Зато в педагогических уставах и рассуждениях Бецкого впервые у нас если не высказывается, то с такою настойчивостью проводится правило, за которое одно отпустится ему тысяча его педагогических грехов, логических промахов и психологических недосмотров: это – требование, чтобы воспитатели относились к детям «с кротостию, учтивством и любовию», всегда хранили при них веселый вид и в них поддерживали «бодрый дух и веселый нрав». Где этого нет, там теперь не может быть никакой педагогии, никакой школы, а есть только казарма для малолетних преступников.

Таковы выводы, какие умею я извлечь из описанных воспитательных опытов; выводы более глубокие подскажут вам ваша опытность и ваша любовь к детям. Но каковы бы ни были наши педагогические опыты и наблюдения, мы не откажемся от сейчас указанного правила Бецкого: материнское чувство поддержит его даже тогда, когда в нем поколеблется отцовская мысль. В Домострое священника Сильвестра есть очень сильное место, где наставник убеждает детей покоить родителей в старости, не забывать труда отцова и матернего, помнить, что они никогда и ничем не сумеют заплатить своего детского долга, потому что не могут родить своих родителей, никогда не испытают для них тех болей, какими они болели за своих детей. Современные отцы и матери едва ли потребуют уплаты долга со своих детей в таких выражениях; но, по крайней мере, за мать теперь можно сказать современным детям: она готова была умереть за вас, прежде чем вы рождались; вы обязаны жить для нее, пока она жива…

Воспоминание о H.И. Новикове и его времени

Полтораста лет прошло от рождения Н.И. Новикова, и идет 77-й год со дня его смерти. Теперь осталось очень мало людей, которые могли бы его лично знать и помнить. Мы можем только вспоминать о нем. Таким воспоминанием позвольте на несколько минут занять ваше благосклонное внимание. Ничего не скажу ни нового, ни даже цельного, а только из общеизвестного о Новикове напомню то, чем особенно можно и должно помянуть его.

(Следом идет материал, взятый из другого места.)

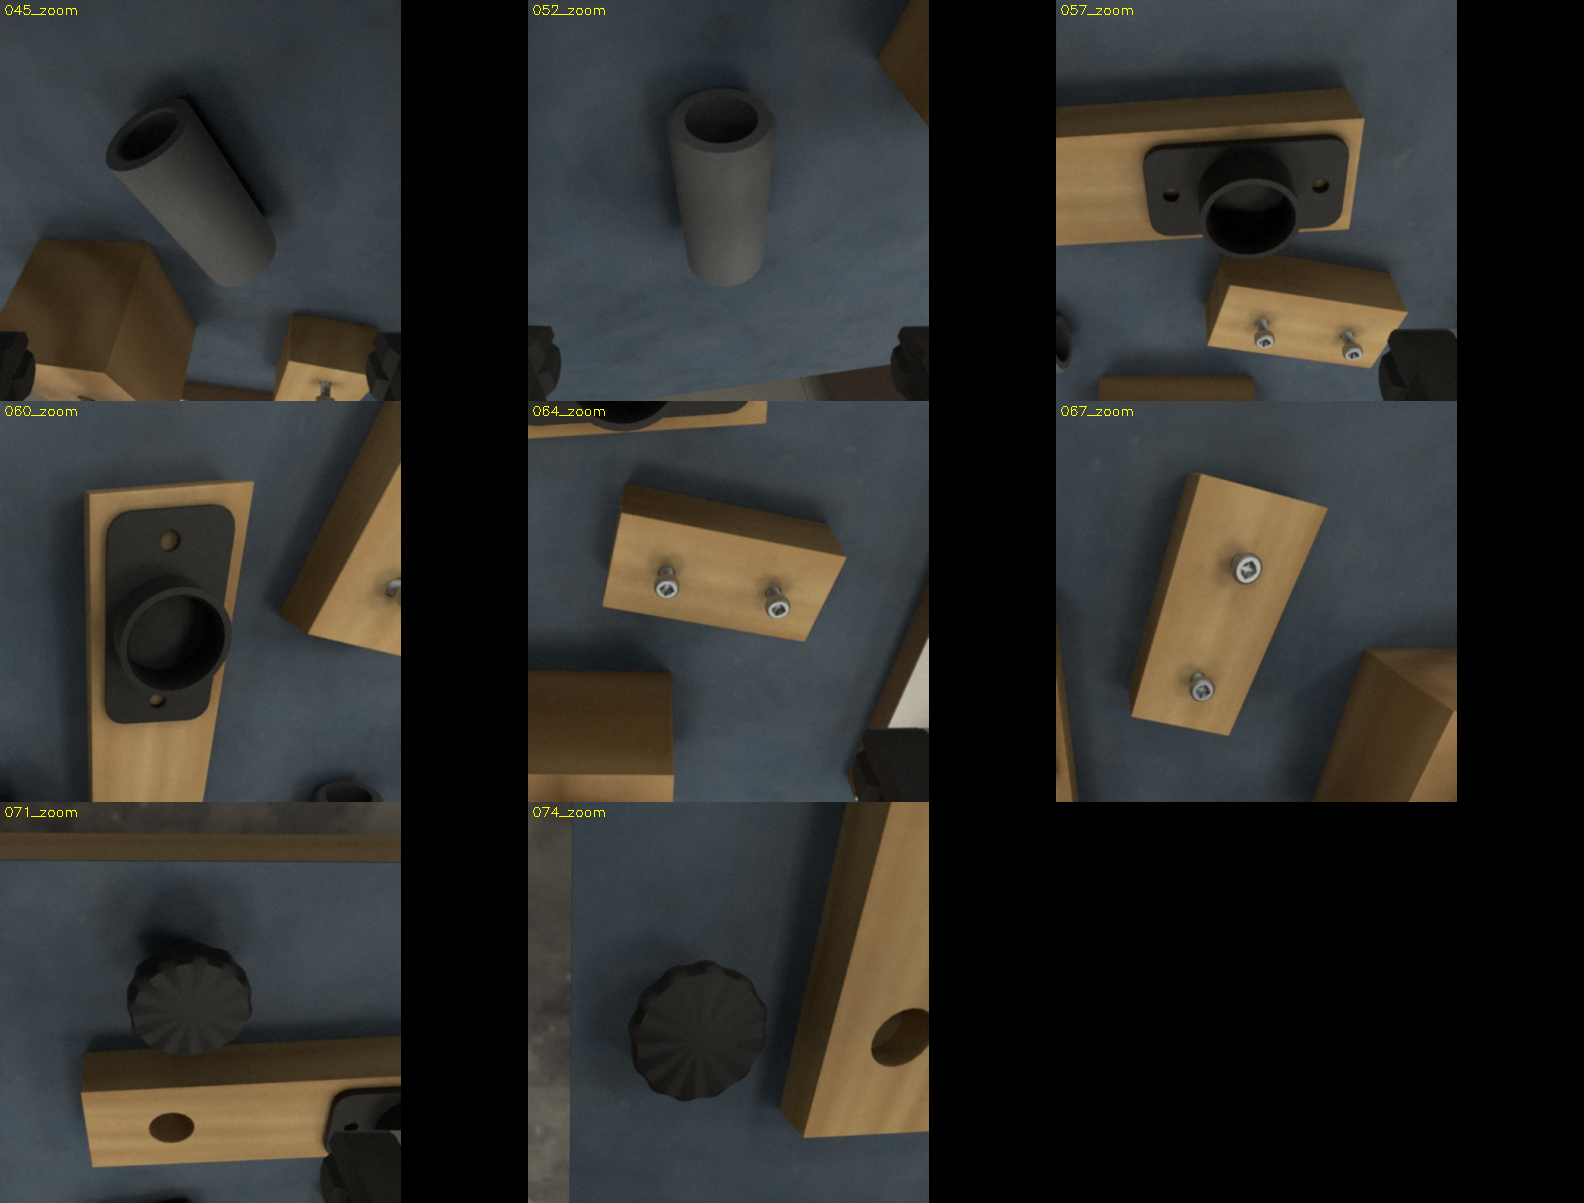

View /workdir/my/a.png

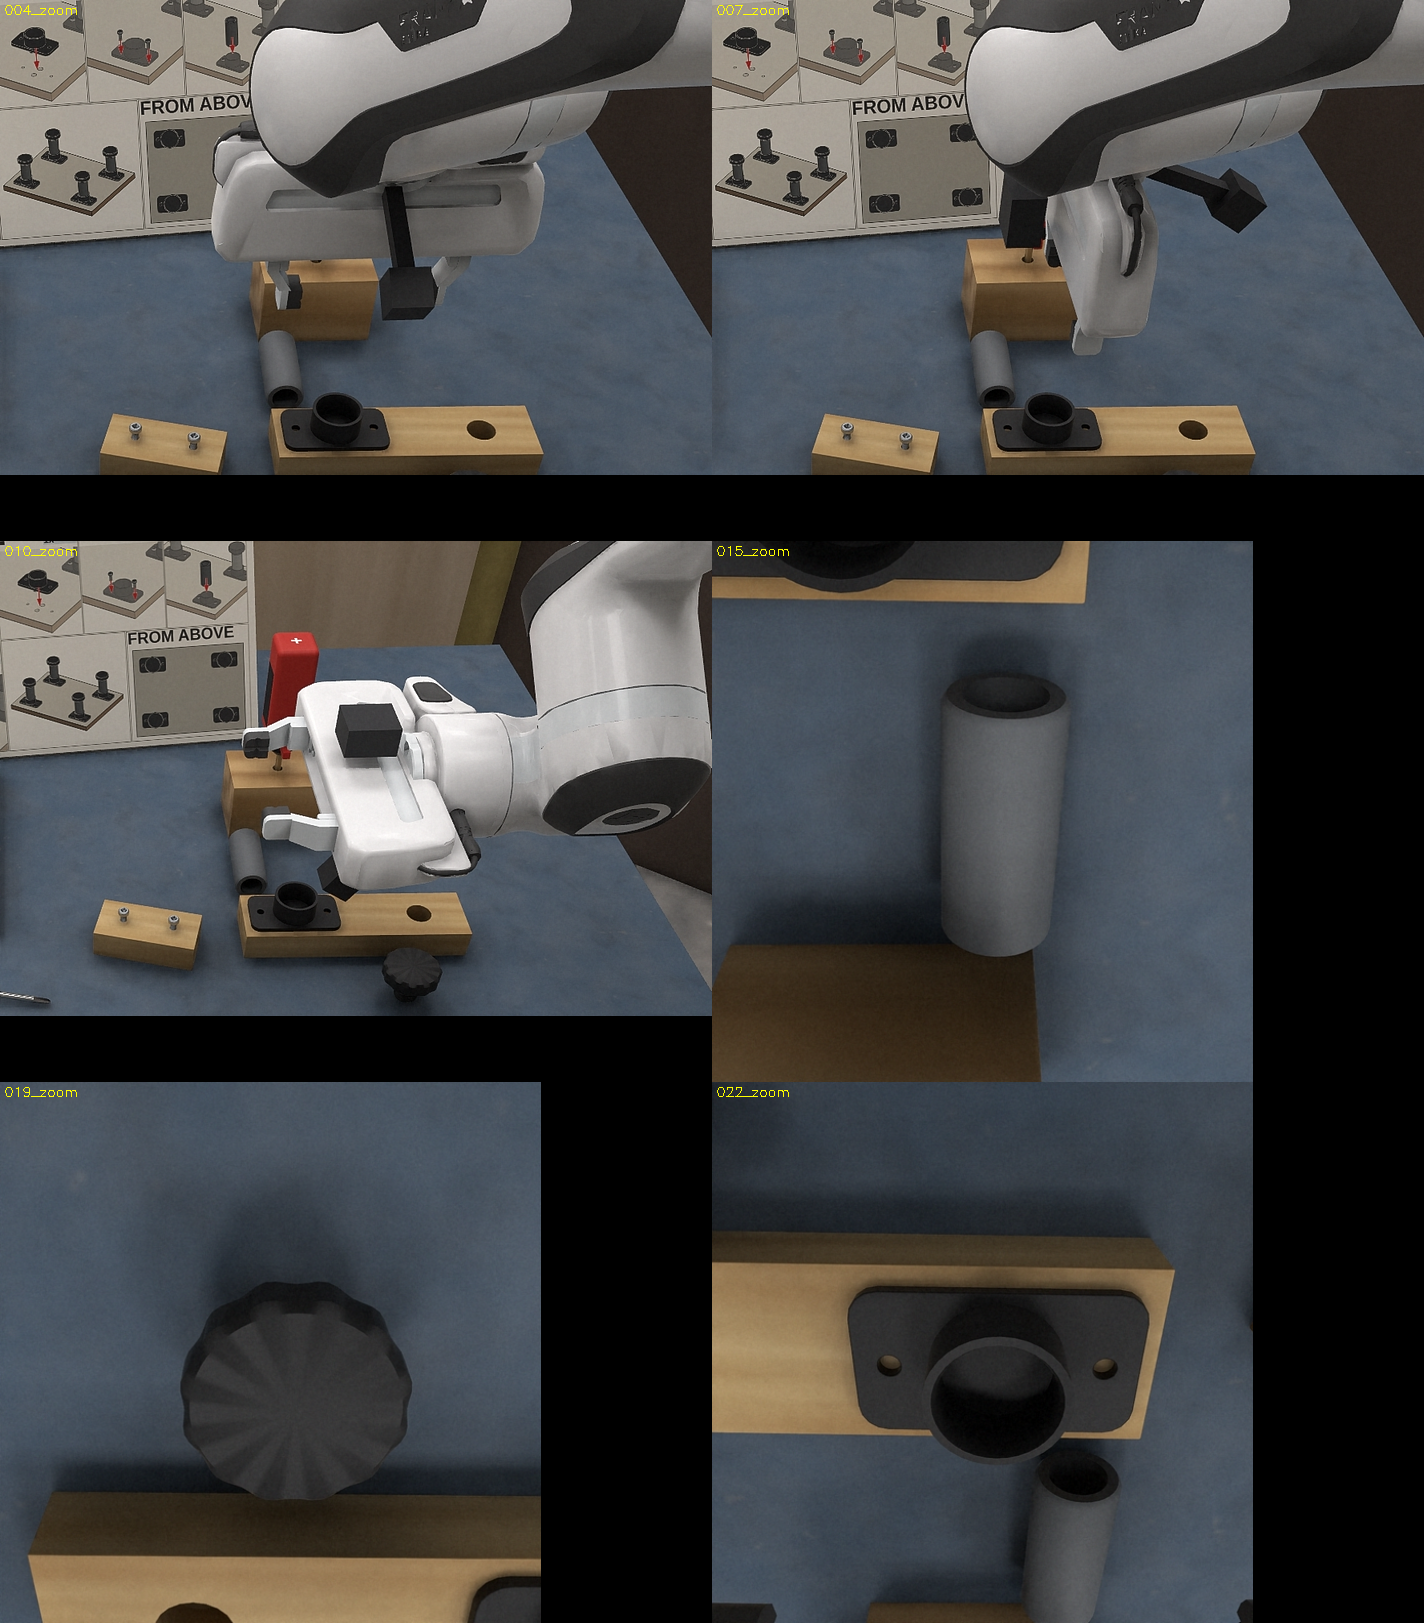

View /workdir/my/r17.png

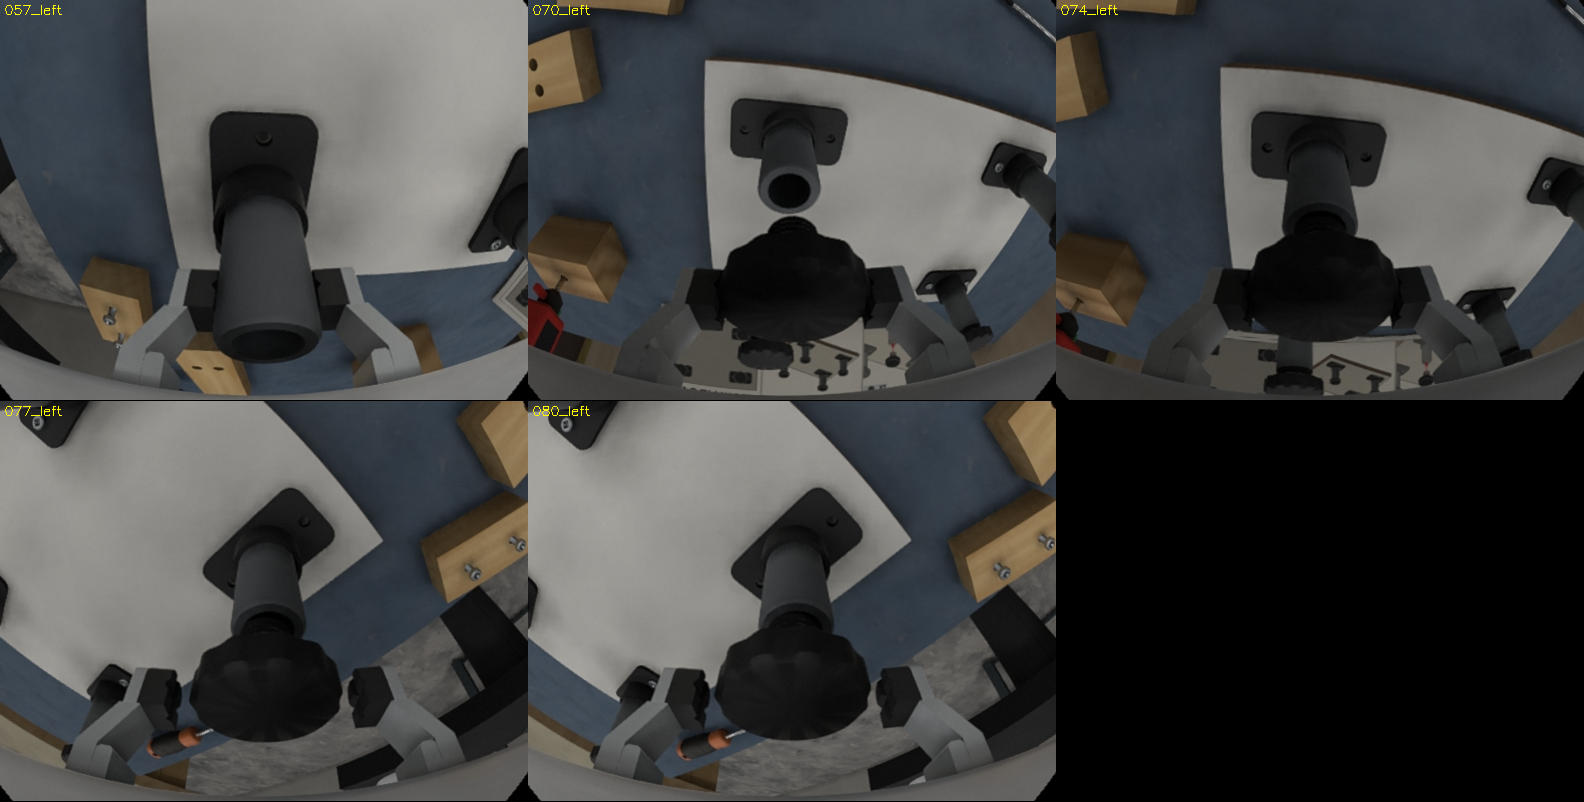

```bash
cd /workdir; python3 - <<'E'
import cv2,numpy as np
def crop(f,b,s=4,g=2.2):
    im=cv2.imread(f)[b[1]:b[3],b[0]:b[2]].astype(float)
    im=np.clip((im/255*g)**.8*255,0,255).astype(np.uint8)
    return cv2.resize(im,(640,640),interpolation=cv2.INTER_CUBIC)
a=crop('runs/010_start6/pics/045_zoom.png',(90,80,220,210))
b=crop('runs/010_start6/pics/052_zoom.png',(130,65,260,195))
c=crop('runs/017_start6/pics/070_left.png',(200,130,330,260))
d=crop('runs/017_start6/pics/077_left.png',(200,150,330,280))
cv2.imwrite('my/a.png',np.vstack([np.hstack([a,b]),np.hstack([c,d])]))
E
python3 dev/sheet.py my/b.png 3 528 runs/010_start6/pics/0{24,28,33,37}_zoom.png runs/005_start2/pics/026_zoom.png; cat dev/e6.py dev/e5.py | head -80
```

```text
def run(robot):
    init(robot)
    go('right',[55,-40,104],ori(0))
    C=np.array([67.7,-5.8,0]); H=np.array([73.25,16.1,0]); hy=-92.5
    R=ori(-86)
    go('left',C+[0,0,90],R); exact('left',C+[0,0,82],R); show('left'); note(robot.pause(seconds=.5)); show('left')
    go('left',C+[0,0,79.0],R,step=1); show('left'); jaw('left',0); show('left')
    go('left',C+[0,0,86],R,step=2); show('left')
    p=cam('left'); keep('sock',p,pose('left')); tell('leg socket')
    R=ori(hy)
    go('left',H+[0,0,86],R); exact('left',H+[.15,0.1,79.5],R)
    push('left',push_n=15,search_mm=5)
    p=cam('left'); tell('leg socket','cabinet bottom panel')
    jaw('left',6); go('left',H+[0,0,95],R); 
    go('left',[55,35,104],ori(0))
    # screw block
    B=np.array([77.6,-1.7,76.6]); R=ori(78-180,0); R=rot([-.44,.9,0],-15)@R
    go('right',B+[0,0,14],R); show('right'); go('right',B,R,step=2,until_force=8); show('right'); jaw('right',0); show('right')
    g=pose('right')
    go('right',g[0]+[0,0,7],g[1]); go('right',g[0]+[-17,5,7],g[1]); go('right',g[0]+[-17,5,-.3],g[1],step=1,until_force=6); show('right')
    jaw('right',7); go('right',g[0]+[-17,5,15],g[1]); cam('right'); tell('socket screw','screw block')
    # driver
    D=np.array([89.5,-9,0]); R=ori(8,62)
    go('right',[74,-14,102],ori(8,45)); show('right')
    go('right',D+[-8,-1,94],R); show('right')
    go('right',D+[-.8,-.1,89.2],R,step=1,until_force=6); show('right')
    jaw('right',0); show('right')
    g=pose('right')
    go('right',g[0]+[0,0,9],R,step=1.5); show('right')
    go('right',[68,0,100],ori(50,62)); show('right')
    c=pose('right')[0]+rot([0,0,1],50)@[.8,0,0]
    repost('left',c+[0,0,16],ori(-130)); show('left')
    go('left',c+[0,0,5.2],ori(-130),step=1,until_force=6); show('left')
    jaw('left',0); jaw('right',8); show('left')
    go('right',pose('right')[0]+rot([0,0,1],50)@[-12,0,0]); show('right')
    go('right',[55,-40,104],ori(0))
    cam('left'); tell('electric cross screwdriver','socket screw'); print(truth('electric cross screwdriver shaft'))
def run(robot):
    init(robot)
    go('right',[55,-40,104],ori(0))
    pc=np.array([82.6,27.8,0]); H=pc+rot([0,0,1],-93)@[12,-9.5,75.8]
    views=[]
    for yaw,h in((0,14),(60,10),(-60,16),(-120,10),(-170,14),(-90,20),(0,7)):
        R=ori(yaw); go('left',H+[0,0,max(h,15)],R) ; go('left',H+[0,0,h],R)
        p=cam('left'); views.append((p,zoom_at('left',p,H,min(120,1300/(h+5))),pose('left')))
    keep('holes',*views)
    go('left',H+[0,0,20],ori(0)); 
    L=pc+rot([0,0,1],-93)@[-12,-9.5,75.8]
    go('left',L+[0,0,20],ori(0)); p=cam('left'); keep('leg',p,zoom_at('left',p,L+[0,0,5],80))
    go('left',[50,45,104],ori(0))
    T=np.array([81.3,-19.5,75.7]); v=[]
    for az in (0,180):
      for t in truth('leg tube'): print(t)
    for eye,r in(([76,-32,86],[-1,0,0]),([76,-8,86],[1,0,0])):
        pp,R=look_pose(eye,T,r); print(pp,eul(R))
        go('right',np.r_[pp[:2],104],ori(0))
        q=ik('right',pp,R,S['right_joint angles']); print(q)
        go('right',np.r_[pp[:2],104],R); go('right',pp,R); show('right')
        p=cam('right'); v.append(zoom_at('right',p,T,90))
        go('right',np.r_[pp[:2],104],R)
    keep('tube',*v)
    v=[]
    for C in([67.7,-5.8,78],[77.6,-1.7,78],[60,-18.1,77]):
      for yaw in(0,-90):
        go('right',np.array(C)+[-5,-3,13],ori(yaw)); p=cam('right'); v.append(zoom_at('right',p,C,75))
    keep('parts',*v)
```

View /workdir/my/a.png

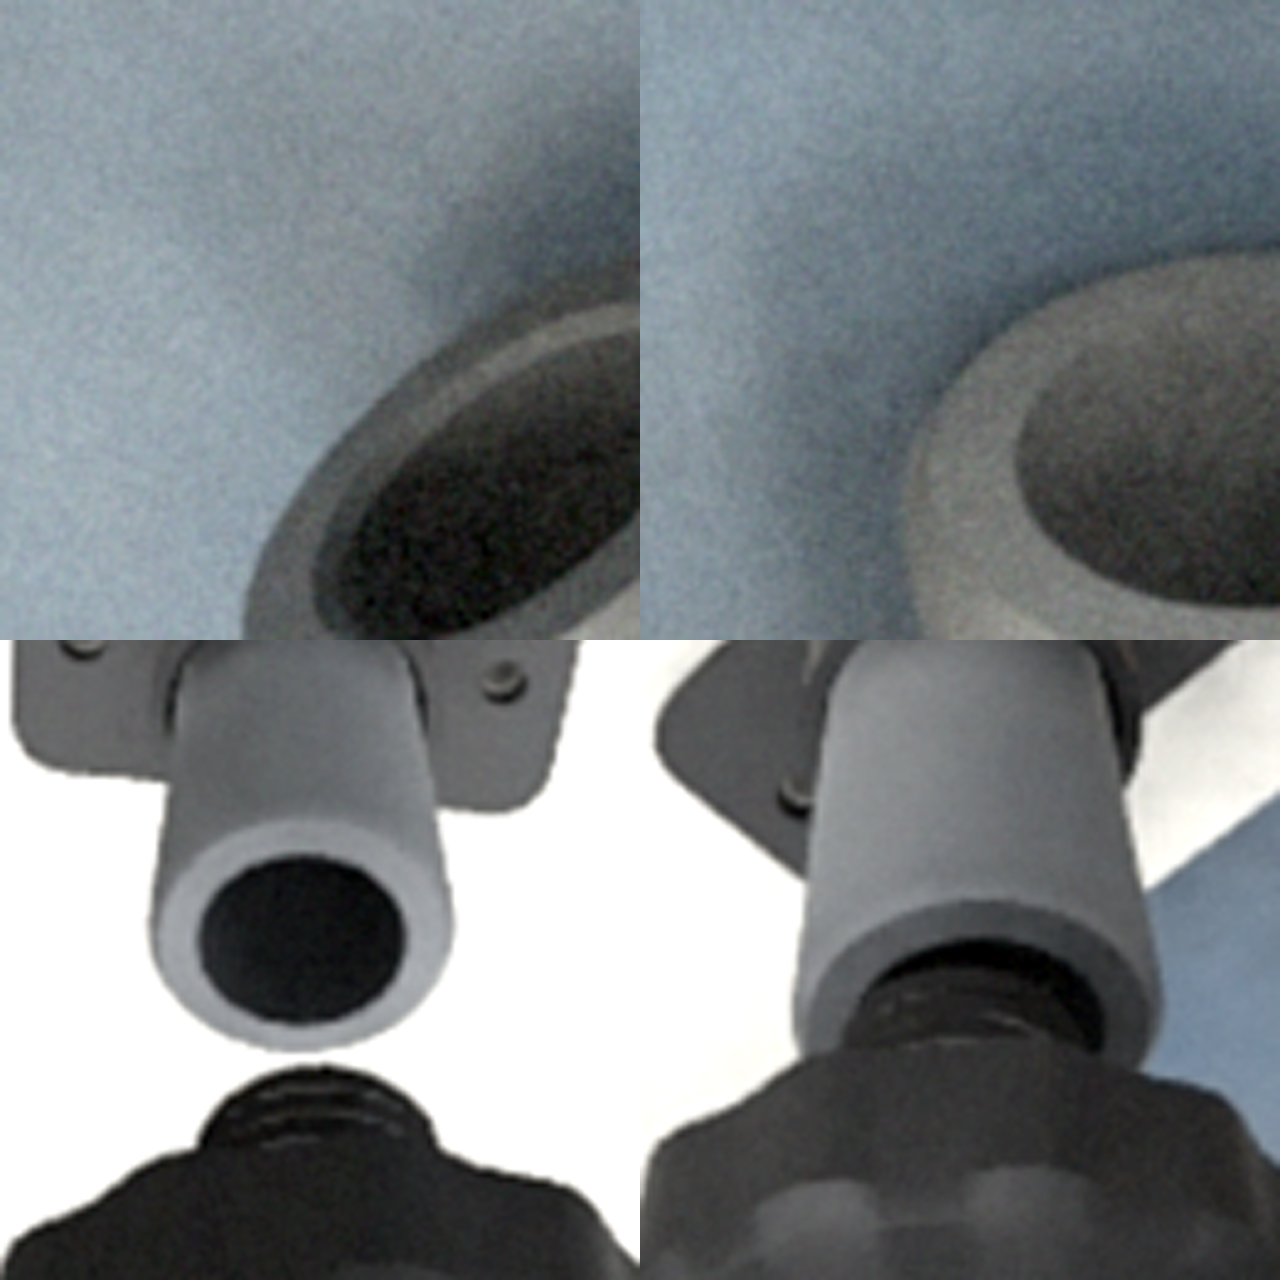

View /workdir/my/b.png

Н.И. Новиков, собственно, не писатель, не ученый и даже не особенно образованный человек в духе своего времени, по крайней мере, сам он не признавал себя ни тем, ни другим, ни этим, хотя он и писал, даже хорошо писал, и издал много ценного научного материала, и своею деятельностью много лет привлекал к себе сочувственное и почтительное внимание всего образованного русского общества. Настоящим своим делом он считал издательство; на типографию и книжную лавку положил он лучшие силы своего ума и сердца. Типография, книжная лавка – это не просвещение, а только его орудия. Но именно как издатель и книгопродавец Новиков сослужил русскому просвещению большую службу, своеобразную и неповторенную. Нам теперь трудно представить себе типографскую и книгопродавческую деятельность, которою можно было бы сослужить такую службу. Правда, и в наше время нелегкое и немаловажное дело дать в руки простому читателю, не любителю и не ученому, полезную и приятную книгу, попасть во вкус и потребности грамотного общества, в малограмотные времена Новикова это было во много раз труднее и важнее, чем теперь. Но Новиков по-своему понимал задачи печатного станка и повел свое дело так, что в его лице русский издатель и книгопродавец стал общественною, народно-просветительною силой, и постигшая Новикова катастрофа произвела на русское образованно? общество такое потрясающее впечатление, какого, кажется, не производило падение ни одной из многочисленных «случайных» звезд, появлявшихся на русском великосветском небосклоне прошлого века.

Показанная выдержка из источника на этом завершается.